2015 Fiscal Year Annual Research Report
ヒラメ鰓抗原取り込み細胞の性状解析:浸漬ワクチン技術の理論的根拠を探る
Project/Area Number |
26850128
|
Research Institution | Tokyo University of Marine Science and Technology |
Principal Investigator |
加藤 豪司 東京海洋大学, その他部局等, 助教 (50624219)
|
Project Period (FY) |
2014-04-01 – 2016-03-31
|
Keywords | 抗原取り込み / 鰓粘膜 / Aeromonas salmonicida / UEA-1 / 浸漬ワクチン / 魚類免疫 / 次世代シークエンサー / フローサイトメトリー |
Outline of Annual Research Achievements |
昨年度に引き続き、ニジマスを対象として実験を行った。

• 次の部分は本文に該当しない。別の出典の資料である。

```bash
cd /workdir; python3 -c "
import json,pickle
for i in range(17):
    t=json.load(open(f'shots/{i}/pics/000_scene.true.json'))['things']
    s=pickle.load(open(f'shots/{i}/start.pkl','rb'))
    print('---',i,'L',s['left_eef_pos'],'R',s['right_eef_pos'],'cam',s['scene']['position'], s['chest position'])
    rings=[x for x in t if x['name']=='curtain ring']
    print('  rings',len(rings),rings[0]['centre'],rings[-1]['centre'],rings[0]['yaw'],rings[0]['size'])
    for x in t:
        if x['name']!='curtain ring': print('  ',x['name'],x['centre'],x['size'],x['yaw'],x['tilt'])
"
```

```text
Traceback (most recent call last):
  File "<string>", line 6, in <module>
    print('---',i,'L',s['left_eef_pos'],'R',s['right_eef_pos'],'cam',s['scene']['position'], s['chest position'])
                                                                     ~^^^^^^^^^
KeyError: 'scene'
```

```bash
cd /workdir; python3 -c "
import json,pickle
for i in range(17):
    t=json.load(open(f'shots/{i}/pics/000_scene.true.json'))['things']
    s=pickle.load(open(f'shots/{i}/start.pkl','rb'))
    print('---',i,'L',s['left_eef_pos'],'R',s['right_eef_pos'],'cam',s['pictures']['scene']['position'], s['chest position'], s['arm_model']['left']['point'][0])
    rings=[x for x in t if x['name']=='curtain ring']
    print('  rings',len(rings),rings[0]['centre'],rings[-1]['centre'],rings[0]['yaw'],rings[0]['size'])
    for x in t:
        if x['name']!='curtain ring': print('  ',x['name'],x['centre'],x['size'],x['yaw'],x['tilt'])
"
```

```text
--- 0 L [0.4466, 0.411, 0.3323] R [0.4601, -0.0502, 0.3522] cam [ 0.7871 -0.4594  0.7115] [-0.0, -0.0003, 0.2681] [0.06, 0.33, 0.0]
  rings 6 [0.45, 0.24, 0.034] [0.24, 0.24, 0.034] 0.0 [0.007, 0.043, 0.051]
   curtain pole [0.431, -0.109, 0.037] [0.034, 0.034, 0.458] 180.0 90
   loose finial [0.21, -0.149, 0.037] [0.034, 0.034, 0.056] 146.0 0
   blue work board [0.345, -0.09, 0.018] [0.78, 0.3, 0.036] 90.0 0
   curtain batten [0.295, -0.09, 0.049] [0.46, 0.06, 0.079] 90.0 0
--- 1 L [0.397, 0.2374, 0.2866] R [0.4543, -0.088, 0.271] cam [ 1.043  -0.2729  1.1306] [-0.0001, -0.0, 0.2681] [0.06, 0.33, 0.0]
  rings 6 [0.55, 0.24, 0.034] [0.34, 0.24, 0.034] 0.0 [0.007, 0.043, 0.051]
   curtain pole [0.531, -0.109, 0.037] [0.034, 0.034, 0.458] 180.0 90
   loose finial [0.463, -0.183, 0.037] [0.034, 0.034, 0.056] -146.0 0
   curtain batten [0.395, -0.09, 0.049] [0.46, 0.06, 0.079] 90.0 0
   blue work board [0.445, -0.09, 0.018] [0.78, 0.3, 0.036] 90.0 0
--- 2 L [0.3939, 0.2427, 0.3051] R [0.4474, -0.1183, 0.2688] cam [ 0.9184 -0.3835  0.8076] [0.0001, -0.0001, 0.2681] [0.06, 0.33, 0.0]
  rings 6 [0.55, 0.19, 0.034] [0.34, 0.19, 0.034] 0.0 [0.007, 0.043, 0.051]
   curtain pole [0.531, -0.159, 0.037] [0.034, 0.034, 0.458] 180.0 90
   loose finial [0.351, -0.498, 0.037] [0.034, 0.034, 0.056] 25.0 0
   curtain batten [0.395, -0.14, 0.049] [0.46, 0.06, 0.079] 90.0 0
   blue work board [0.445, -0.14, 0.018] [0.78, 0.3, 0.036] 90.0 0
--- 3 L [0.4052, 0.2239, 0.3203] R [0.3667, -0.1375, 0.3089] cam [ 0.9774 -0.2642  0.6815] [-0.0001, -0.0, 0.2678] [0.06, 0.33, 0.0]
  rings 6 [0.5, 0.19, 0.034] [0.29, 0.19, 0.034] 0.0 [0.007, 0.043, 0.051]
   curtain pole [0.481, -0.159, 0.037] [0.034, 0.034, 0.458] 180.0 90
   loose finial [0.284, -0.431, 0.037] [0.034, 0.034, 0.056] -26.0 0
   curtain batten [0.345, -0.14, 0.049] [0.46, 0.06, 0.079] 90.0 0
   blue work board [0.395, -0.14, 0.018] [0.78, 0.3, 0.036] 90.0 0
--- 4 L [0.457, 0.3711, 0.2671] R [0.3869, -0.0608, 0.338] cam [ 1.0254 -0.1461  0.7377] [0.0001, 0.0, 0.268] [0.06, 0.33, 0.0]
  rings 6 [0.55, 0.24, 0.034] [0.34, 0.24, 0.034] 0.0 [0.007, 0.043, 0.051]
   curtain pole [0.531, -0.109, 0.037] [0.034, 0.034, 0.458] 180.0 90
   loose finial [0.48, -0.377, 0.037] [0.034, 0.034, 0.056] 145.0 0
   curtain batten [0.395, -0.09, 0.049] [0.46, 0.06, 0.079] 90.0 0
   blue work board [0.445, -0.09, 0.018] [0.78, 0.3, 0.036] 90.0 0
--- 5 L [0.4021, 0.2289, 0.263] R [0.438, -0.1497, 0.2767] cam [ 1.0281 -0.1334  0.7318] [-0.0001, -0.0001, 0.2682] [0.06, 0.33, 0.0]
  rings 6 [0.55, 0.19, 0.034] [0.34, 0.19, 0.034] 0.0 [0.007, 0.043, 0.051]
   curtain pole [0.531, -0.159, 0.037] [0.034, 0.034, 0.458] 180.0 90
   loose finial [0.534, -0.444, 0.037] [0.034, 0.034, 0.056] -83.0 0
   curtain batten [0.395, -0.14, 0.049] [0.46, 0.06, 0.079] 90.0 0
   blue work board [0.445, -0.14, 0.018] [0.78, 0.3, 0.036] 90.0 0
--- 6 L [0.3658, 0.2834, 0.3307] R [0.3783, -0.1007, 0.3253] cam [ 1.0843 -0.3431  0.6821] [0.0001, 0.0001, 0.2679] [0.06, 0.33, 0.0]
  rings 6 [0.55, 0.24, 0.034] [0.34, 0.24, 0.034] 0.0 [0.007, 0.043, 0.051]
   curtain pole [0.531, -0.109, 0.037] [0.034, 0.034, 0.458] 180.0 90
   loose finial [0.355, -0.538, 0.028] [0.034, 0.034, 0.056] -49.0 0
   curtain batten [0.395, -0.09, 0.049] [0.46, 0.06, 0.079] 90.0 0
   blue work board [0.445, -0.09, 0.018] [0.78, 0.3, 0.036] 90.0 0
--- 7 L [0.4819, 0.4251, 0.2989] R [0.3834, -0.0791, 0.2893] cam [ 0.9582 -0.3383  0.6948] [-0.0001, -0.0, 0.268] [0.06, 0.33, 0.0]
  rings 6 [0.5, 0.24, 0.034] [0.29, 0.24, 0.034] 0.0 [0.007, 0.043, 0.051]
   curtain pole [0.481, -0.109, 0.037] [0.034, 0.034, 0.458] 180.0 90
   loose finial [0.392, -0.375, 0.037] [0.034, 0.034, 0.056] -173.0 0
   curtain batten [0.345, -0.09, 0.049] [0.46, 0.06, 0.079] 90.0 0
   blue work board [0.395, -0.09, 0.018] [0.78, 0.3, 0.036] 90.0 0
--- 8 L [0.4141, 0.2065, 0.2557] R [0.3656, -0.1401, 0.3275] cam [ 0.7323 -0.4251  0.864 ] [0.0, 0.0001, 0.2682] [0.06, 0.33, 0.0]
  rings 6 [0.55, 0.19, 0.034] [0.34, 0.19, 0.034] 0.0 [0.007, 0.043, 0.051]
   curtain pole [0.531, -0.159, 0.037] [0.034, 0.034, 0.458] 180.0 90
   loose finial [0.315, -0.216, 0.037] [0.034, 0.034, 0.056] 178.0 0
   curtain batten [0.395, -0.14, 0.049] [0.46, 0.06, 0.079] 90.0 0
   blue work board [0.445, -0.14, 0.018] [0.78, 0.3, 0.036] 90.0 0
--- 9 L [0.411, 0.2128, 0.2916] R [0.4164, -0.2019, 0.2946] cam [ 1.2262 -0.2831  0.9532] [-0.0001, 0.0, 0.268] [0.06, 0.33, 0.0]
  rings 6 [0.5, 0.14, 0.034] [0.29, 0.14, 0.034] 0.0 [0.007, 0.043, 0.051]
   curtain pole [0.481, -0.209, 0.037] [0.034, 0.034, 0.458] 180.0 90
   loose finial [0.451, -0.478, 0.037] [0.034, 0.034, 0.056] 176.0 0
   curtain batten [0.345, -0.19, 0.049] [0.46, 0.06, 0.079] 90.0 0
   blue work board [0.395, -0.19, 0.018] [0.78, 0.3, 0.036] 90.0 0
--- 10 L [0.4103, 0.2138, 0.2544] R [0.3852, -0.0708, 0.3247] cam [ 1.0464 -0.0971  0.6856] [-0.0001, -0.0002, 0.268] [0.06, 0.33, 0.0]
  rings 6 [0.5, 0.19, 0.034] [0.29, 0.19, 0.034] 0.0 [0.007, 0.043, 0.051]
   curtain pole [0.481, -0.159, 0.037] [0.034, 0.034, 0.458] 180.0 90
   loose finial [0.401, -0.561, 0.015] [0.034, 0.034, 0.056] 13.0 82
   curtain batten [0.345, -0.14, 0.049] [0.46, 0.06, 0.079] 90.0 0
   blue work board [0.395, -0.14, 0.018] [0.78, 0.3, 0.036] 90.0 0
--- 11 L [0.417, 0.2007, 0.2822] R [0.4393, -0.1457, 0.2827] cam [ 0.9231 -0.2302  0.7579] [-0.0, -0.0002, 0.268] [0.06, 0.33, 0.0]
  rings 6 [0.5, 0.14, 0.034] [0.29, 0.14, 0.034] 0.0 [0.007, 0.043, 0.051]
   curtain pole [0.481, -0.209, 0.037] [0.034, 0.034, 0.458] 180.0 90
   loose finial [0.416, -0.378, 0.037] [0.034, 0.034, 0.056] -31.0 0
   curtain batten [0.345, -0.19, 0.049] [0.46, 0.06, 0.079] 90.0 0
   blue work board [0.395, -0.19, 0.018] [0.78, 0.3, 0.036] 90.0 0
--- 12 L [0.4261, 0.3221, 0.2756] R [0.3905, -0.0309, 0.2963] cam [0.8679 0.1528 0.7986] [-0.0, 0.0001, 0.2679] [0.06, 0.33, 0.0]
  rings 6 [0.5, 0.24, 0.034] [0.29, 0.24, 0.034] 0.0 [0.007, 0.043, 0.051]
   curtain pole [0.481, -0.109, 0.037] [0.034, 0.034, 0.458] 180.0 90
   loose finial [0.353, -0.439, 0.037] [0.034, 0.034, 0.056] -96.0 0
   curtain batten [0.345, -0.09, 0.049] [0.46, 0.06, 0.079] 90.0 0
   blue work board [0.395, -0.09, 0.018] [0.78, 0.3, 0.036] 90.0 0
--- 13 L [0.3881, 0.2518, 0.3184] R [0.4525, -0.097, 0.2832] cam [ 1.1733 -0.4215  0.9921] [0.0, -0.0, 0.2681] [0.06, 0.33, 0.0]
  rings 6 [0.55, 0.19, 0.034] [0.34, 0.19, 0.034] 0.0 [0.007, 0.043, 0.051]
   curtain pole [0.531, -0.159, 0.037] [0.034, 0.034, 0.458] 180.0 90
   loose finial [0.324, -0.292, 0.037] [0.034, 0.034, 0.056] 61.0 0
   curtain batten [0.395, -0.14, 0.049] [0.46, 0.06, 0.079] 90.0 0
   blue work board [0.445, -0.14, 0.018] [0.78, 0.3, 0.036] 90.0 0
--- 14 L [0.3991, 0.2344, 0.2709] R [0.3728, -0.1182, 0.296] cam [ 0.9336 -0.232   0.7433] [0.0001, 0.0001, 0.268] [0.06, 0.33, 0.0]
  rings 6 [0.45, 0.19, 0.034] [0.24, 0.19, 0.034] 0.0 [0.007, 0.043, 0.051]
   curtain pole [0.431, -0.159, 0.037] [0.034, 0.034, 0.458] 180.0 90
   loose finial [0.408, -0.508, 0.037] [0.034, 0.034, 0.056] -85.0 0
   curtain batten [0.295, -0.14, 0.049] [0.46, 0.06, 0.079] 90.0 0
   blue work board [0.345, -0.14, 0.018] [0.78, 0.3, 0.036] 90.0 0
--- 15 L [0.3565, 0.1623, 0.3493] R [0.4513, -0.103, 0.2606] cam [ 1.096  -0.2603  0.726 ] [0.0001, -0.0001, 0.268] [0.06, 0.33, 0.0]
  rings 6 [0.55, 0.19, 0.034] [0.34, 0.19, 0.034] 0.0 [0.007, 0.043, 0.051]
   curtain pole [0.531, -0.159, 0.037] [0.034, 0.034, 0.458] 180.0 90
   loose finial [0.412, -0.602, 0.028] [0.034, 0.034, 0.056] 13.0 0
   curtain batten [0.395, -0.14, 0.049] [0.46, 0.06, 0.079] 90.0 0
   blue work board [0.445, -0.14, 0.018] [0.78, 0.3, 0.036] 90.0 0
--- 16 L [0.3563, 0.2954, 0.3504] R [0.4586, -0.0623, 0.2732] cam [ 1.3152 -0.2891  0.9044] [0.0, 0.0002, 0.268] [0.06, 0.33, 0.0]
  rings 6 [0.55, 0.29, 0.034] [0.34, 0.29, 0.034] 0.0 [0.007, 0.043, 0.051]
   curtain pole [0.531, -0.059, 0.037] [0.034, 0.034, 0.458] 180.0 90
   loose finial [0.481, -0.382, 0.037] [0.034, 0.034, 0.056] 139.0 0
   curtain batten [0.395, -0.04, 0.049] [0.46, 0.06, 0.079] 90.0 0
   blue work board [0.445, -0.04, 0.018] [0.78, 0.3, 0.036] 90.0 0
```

前年度までに、ニジマス鰓の抗原取込細胞(GAS細胞)がAeromonas salmonicida subsp. salmonicida(A.s.s.)の不活化菌体を取り込み、哺乳類のM細胞マーカーであるUEA-1にも結合性を示すことを明らかにした。そこで、本年度はA.s.s.陽性UEA-1陽性の細胞の分取と当該細胞の網羅的な遺伝子発現解析を行った。 まず、A.s.s.の不活化菌体を蛍光染色しニジマスへ浸漬投与してから、鰓の上皮細胞を採取した。採取した細胞をUEA1により染色してからフローサイトメトリーを利用してA.s.s.陽性UEA-1陽性の細胞を分取した。分取した細胞からRNAを抽出してcDNAライブラリーを作製し、次世代シークエンサーによる網羅的な遺伝子発現解析を行った。 フローサイトメトリーによる解析の結果、A.s.s.の不活化菌体を取り込む細胞集団には、UEA-1により染色されるものと、そうでないものの2集団存在することがわかった。そこで、A.s.s.陽性UEA-1陽性、およびA.s.s.陽性UEA-1陰性の細胞画分を分取して、各細胞集団の遺伝子発現解析を行った。その結果、A.s.s.陽性UEA-1陽性の細胞集団は、哺乳類のM細胞のマーカーであるAnnexinや上皮細胞に発現するケラチンを強く発現していた。一方で、A.s.s.陽性UEA-1陰性の細胞集団はIL-12など、貪食細胞に特徴的な遺伝子を強く発現していた。 以上のことから、GAS細胞は浸漬ワクチンの抗原を取り込む上皮系の細胞集団であり、マクロファージなどの貪食系の細胞とは異なった細胞集団であることが明らかとなった。